By this point in the semester my students have had at least one if not two papers on which I have commented extensively, including comments on clarity, grace and style. Together we have begun to locate particular patterns in their writing to focus on for revision and future papers. From this point onwards, then, I select only one paragraph per paper to mark for style, grace, and other formal matters. As a matter of discipline I allow myself only three more comments on any given page. Of course, I still provide an overall evaluation based on content. I also select only one paragraph to mark for issues concerning explanation, argument and evidence.

Instead of encouraging students to revise an entire paper, I give them the opportunity to come to office hours with a revision of one or both of these selected paragraphs. This can easily be read together in office hours and presents a good learning opportunity. It also allows the student to do some revision without getting behind in class because she is trying to tackle a major revision of a whole paper.

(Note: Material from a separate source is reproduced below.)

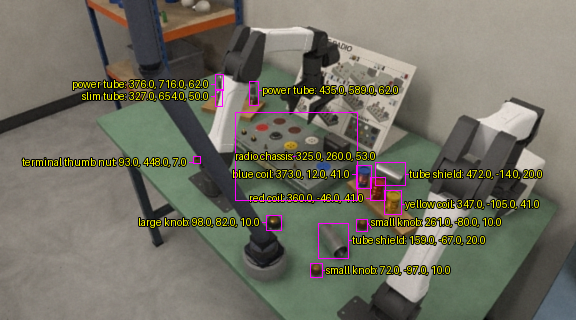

I should say that given my small class size, I also give them one opportunity to revise one whole paper if they wish. But for larger classes, this might be a good way to 1) recognize the value of revision, 2) make revision targeted and effective rather than a daunting and distracting process, and 3) encourage us as teachers to remember that writing lots of similar comments across a whole paper is as demoralizing to students as it is frustrating for us.